The orders exceed the president’s authority and are discriminatory, the suit argues.

“While the president may have his viewpoint, as flawed and discriminatory as it may be, the First Amendment bars him from unduly imposing his viewpoint on federal contractors and grantees so that plaintiffs are forced to either violate their organizational missions or risk losing the federal funding that is vitally necessary, and even sometimes lifesaving, for the communities they serve,” the lawsuit states.

“That choice is nearly an impossible one: While plaintiffs cannot perform their work without addressing views and ongoing concerns related to the communities they serve, they also rely on federal funding to do that work,” the lawsuit says.

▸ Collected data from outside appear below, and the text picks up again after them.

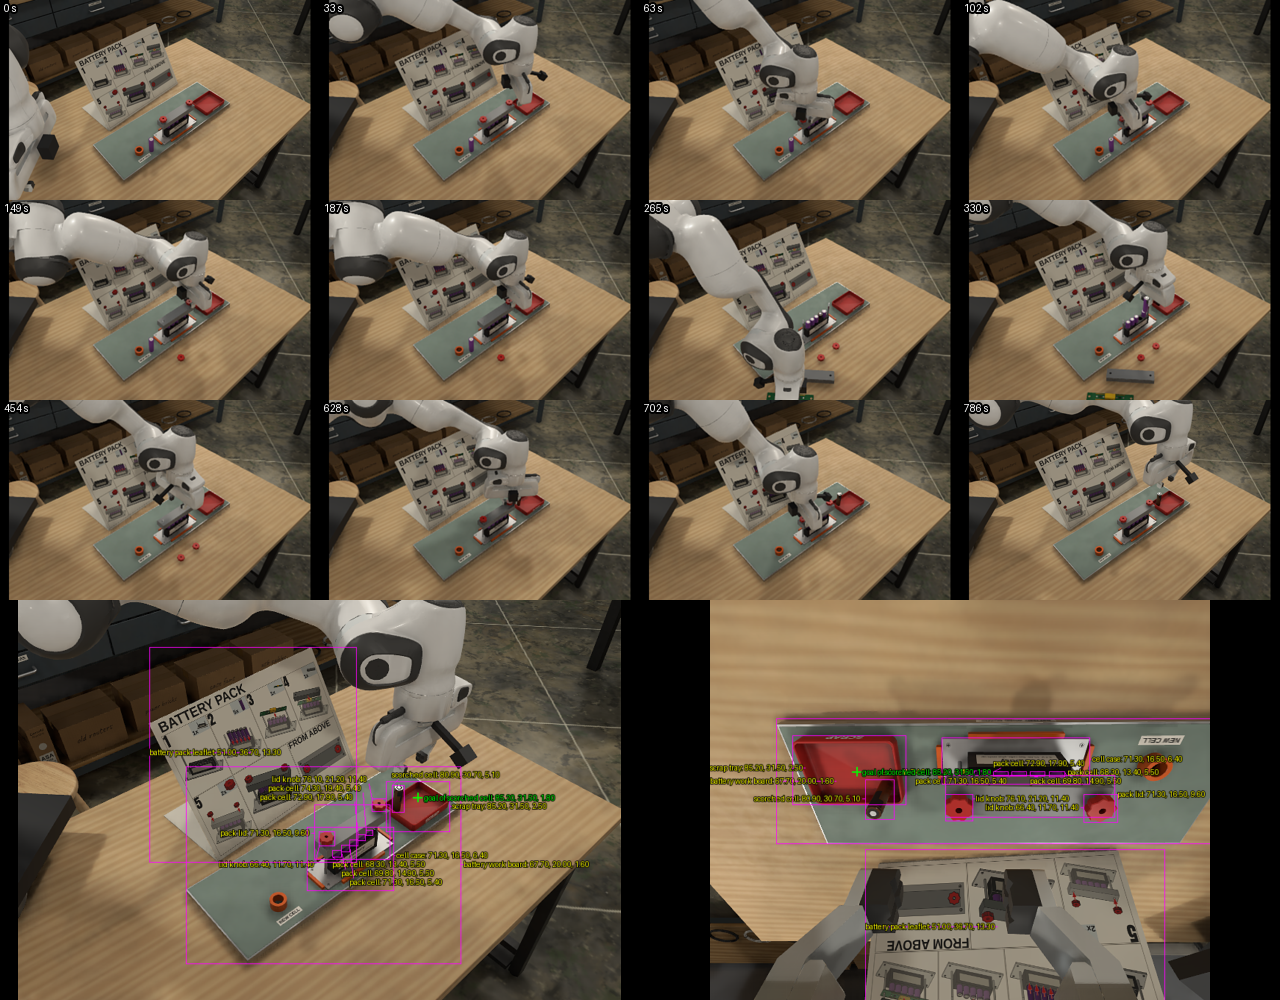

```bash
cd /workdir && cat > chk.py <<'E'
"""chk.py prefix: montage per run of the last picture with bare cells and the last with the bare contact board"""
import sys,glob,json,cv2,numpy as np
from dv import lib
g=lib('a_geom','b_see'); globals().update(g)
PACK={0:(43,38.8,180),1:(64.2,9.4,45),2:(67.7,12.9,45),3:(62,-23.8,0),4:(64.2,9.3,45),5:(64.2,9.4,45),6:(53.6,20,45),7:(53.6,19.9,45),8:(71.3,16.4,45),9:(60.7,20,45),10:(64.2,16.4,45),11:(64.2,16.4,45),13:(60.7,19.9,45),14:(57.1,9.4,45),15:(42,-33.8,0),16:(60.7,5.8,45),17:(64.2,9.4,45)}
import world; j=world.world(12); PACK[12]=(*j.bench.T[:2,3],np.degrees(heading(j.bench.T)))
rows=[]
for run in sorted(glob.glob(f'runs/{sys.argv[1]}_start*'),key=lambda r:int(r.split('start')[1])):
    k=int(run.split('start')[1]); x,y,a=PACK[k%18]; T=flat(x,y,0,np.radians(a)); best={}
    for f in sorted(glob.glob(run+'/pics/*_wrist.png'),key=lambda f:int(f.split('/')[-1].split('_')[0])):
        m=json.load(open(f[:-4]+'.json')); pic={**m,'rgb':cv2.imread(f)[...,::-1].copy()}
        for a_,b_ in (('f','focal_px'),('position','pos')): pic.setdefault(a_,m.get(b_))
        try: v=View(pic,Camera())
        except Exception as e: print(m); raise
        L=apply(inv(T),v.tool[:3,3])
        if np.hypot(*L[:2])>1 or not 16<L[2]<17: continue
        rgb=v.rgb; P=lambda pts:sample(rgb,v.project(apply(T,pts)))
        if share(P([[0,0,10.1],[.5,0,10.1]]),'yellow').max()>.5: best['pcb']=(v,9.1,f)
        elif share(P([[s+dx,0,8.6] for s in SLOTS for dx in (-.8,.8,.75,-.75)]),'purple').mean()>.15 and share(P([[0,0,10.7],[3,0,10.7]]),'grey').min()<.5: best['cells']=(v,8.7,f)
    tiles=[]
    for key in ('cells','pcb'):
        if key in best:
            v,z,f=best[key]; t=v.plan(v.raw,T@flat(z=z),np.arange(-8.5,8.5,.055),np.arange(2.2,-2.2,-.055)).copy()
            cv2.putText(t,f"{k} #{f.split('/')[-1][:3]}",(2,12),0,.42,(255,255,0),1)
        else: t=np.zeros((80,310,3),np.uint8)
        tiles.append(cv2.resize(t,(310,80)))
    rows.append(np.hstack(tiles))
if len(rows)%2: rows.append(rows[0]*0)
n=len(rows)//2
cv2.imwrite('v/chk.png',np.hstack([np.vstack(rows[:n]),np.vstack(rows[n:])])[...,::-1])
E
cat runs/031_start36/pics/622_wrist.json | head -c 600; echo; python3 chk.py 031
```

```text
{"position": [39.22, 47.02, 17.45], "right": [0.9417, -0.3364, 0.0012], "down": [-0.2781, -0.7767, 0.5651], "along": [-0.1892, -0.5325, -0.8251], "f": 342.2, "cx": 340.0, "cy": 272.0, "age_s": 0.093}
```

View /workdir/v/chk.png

The executive orders are incongruously vague and targeted at the same time, the suit argues. While even lacking definitions of the terms they seek to ban, the orders single out groups with “clear discriminatory purpose in violation of equal protection.” Plaintiffs are left open to “unfettered discretion” and arbitrary interpretations in violation of their rights to due process.

The AIDS Foundation of Chicago receives a majority of its funding — $35 million annually — from the Health and Human Services Department and Housing and Urban Development. Approximately 8.5% of its clients are either “transgender, nonbinary or genderqueer,” identities erased from federal recognition in Trump’s executive orders.

Revoking federal funds would end services for nearly 7,000 people, including 1,300 households that receive housing assistance through the plaintiff organizations, the suit states.

“These policies drip with contempt for transgender people, and pose a significant threat to critical health and HIV services that support marginalized communities, putting lives at risk,” said lead counsel Abrigo.

The National Fair Housing Alliance, a civil rights group that addresses housing and lending discrimination, would be required to stop using words that are written into the very laws that it helps people navigate. Grants using the words “underserved,” “affirmatively,” “systemic,” “adversely,” “accessible” and “disparate,” among others, are all in jeopardy.

The lawsuit is the second filed against the Trump administration for its orders targeting DEI. Groups representing college professors and school diversity officers sued Trump earlier this month making similar arguments.

In a statement on Wednesday, Harrison Fields, a White House spokesman, called the lawsuits “nothing more than an extension of the left’s resistance” and said the administration was “ready to face them in court.”

“Radical leftists can either choose to swim against the tide and reject the overwhelming will of the people, or they can get on board and work with President Trump to advance his wildly popular agenda,” Fields said.

During Trump’s first term, Lambda Legal sued the administration 14 times. They won 12 of those cases.